SWAZILAND: No easy fixes for world's highest infection rate
Photo: James Hall/PlusNews
Two-thirds of Swaziland's people live in chronic poverty
Mbabane, 15 September 2009 (PlusNews) - Average life expectancy in Swaziland has plummeted from around 60 years in the 1990s to just over 30 years today. Few would deny that HIV/AIDS is largely to blame, but the reasons why the epidemic has devastated this tiny, southern African country more than any other are less clear.
"Foreign observers look at Swaziland and can't figure out why the numbers [of HIV infections] remain so high," said Harriet Kunene, of The AIDS Support Centre in the central commercial town, Manzini. "There are many factors, and they also explain why the problem is a long-term dilemma that doesn't lend itself to short-term or easy fixes."

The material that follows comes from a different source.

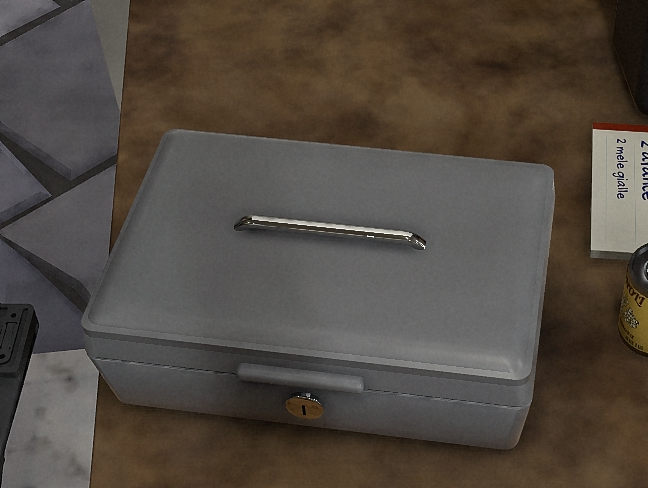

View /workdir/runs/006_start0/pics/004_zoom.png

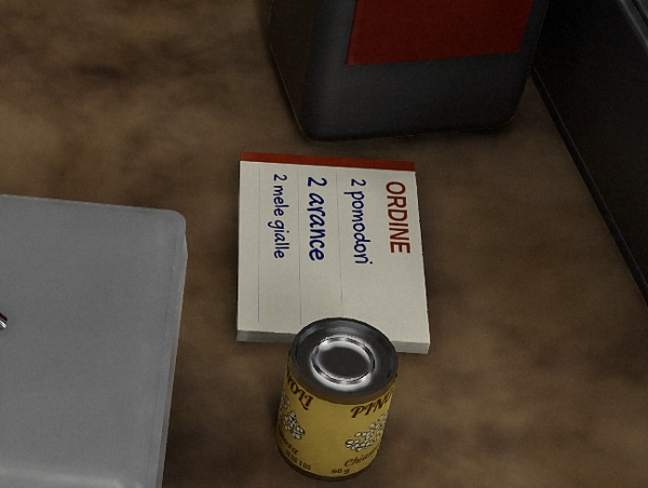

Epidemiologists and those working at the coalface of the epidemic cite various historic and socio-economic factors that have combined in Swaziland to create ideal conditions for the spread of the virus.
A well-documented disdain of condom usage – one UN report found that 60 percent of Swazi men refuse to wear them – is one explanation for why 42 percent of pregnant women tested HIV positive in a 2008 antenatal survey.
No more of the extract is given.